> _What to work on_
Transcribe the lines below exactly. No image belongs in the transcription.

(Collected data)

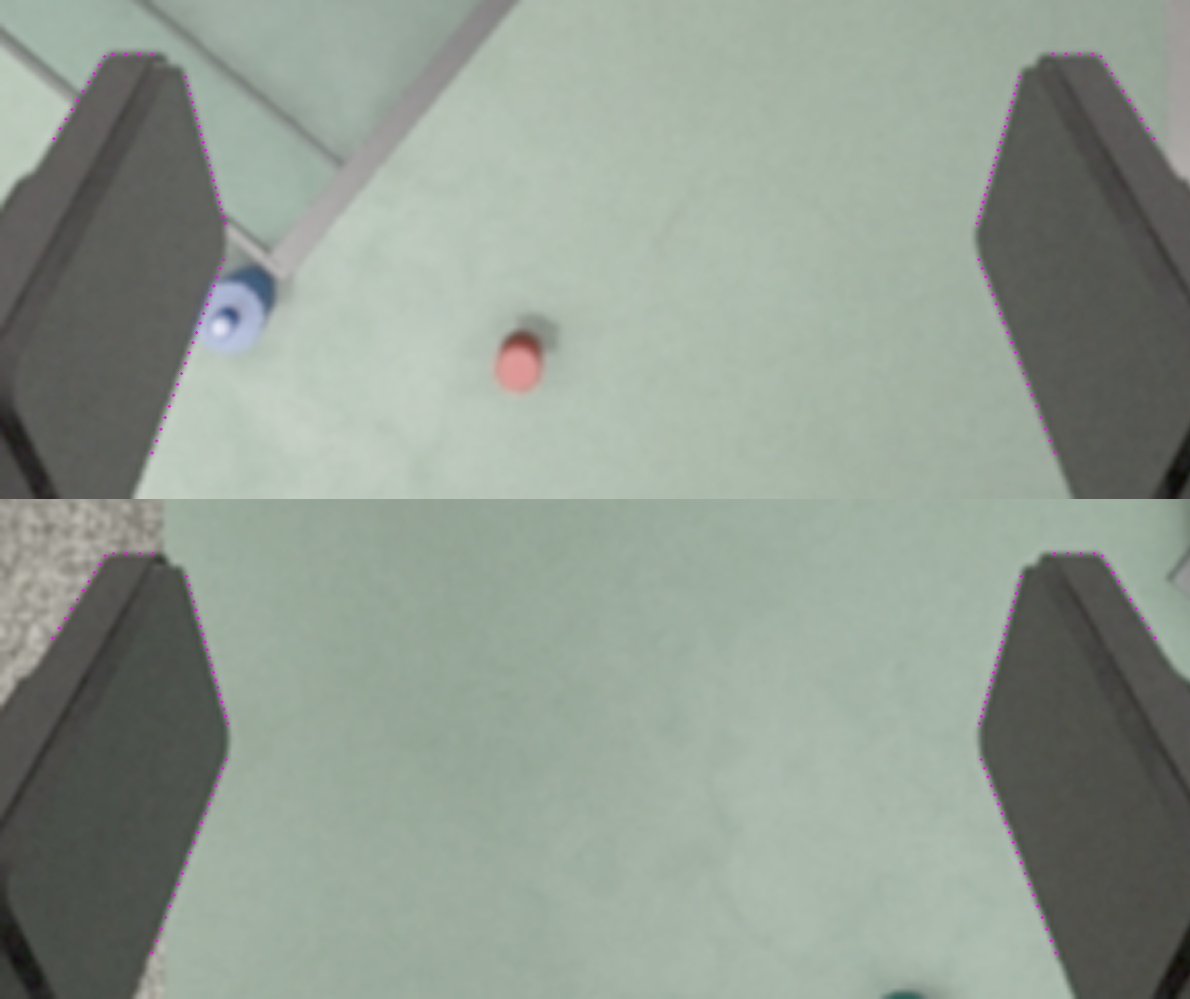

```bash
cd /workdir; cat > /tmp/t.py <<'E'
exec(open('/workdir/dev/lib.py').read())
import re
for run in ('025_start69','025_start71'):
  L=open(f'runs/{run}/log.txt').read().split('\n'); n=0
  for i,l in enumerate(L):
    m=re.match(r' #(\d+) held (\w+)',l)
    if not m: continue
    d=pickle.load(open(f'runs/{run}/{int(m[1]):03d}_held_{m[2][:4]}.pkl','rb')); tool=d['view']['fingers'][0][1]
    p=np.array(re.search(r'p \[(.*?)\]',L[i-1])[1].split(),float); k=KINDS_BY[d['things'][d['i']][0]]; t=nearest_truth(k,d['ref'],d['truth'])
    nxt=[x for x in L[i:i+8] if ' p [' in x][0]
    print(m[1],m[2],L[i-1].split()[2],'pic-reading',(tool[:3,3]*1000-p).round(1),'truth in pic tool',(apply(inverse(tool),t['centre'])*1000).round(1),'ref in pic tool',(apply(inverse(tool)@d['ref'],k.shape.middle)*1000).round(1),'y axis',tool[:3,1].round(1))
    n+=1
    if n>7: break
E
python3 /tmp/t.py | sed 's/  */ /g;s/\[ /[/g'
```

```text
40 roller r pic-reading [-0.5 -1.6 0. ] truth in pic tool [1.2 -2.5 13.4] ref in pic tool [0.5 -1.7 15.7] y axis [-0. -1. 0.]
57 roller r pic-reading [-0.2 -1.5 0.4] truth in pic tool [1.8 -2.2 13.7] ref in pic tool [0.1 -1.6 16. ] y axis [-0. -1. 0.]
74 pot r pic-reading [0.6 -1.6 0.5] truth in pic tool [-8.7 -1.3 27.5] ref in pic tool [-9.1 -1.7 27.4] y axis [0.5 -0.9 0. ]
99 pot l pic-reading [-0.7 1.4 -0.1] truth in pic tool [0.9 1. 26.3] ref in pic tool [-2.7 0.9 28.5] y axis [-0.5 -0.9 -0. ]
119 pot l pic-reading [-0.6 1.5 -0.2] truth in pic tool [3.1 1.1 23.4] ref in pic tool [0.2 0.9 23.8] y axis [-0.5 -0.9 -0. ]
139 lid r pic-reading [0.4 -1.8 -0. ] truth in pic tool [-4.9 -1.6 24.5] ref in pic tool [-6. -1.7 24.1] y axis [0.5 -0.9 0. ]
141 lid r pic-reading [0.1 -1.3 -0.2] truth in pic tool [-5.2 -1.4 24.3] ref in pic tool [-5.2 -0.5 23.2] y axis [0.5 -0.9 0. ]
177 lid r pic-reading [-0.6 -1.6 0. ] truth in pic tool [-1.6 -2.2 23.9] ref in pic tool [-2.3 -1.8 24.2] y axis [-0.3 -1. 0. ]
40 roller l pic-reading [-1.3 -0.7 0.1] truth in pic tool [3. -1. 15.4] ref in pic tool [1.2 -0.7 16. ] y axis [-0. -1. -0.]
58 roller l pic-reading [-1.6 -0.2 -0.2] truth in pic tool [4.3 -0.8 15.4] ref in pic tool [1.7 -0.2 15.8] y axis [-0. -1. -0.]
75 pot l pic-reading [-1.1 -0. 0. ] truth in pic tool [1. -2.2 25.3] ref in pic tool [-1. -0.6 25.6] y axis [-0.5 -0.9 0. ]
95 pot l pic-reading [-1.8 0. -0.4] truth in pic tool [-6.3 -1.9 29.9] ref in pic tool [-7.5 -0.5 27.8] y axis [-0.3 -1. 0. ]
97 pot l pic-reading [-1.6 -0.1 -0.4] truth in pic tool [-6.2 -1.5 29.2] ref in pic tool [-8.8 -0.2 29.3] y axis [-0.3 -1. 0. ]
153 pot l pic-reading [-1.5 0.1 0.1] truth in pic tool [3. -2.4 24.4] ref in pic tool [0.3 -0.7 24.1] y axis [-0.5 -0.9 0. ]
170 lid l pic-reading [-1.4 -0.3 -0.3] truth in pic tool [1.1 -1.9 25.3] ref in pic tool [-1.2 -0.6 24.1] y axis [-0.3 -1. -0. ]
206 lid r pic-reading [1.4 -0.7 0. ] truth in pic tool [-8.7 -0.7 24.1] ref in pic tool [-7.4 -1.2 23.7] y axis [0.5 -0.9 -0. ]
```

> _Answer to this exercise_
```bash
cd /workdir; cat > /tmp/t.py <<'E'
exec(open('/workdir/dev/lib.py').read())
import re
for run in ('025_start69','025_start71'):
  L=open(f'runs/{run}/log.txt').read().split('\n'); n=0
  for i,l in enumerate(L):
    m=re.match(r' #(\d+) held (\w+)',l)
    if not m: continue
    d=pickle.load(open(f'runs/{run}/{int(m[1]):03d}_held_{m[2][:4]}.pkl','rb')); tool=d['view']['fingers'][0][1]
    p=np.array(re.search(r'p \[(.*?)\]',L[i-1])[1].split(),float); k=KINDS_BY[d['things'][d['i']][0]]; t=nearest_truth(k,d['ref'],d['truth'])
    nxt=[x for x in L[i:i+8] if ' p [' in x][0]
    print(m[1],m[2],L[i-1].split()[2],'pic-reading',(tool[:3,3]*1000-p).round(1),'truth in pic tool',(apply(inverse(tool),t['centre'])*1000).round(1),'ref in pic tool',(apply(inverse(tool)@d['ref'],k.shape.middle)*1000).round(1),'y axis',tool[:3,1].round(1))
    n+=1
    if n>7: break
E
python3 /tmp/t.py | sed 's/  */ /g;s/\[ /[/g'
```

```text
40 roller r pic-reading [-0.5 -1.6 0. ] truth in pic tool [1.2 -2.5 13.4] ref in pic tool [0.5 -1.7 15.7] y axis [-0. -1. 0.]
57 roller r pic-reading [-0.2 -1.5 0.4] truth in pic tool [1.8 -2.2 13.7] ref in pic tool [0.1 -1.6 16. ] y axis [-0. -1. 0.]
74 pot r pic-reading [0.6 -1.6 0.5] truth in pic tool [-8.7 -1.3 27.5] ref in pic tool [-9.1 -1.7 27.4] y axis [0.5 -0.9 0. ]
99 pot l pic-reading [-0.7 1.4 -0.1] truth in pic tool [0.9 1. 26.3] ref in pic tool [-2.7 0.9 28.5] y axis [-0.5 -0.9 -0. ]
119 pot l pic-reading [-0.6 1.5 -0.2] truth in pic tool [3.1 1.1 23.4] ref in pic tool [0.2 0.9 23.8] y axis [-0.5 -0.9 -0. ]
139 lid r pic-reading [0.4 -1.8 -0. ] truth in pic tool [-4.9 -1.6 24.5] ref in pic tool [-6. -1.7 24.1] y axis [0.5 -0.9 0. ]
141 lid r pic-reading [0.1 -1.3 -0.2] truth in pic tool [-5.2 -1.4 24.3] ref in pic tool [-5.2 -0.5 23.2] y axis [0.5 -0.9 0. ]
177 lid r pic-reading [-0.6 -1.6 0. ] truth in pic tool [-1.6 -2.2 23.9] ref in pic tool [-2.3 -1.8 24.2] y axis [-0.3 -1. 0. ]
40 roller l pic-reading [-1.3 -0.7 0.1] truth in pic tool [3. -1. 15.4] ref in pic tool [1.2 -0.7 16. ] y axis [-0. -1. -0.]
58 roller l pic-reading [-1.6 -0.2 -0.2] truth in pic tool [4.3 -0.8 15.4] ref in pic tool [1.7 -0.2 15.8] y axis [-0. -1. -0.]
75 pot l pic-reading [-1.1 -0. 0. ] truth in pic tool [1. -2.2 25.3] ref in pic tool [-1. -0.6 25.6] y axis [-0.5 -0.9 0. ]
95 pot l pic-reading [-1.8 0. -0.4] truth in pic tool [-6.3 -1.9 29.9] ref in pic tool [-7.5 -0.5 27.8] y axis [-0.3 -1. 0. ]
97 pot l pic-reading [-1.6 -0.1 -0.4] truth in pic tool [-6.2 -1.5 29.2] ref in pic tool [-8.8 -0.2 29.3] y axis [-0.3 -1. 0. ]
153 pot l pic-reading [-1.5 0.1 0.1] truth in pic tool [3. -2.4 24.4] ref in pic tool [0.3 -0.7 24.1] y axis [-0.5 -0.9 0. ]
170 lid l pic-reading [-1.4 -0.3 -0.3] truth in pic tool [1.1 -1.9 25.3] ref in pic tool [-1.2 -0.6 24.1] y axis [-0.3 -1. -0. ]
206 lid r pic-reading [1.4 -0.7 0. ] truth in pic tool [-8.7 -0.7 24.1] ref in pic tool [-7.4 -1.2 23.7] y axis [0.5 -0.9 -0. ]
```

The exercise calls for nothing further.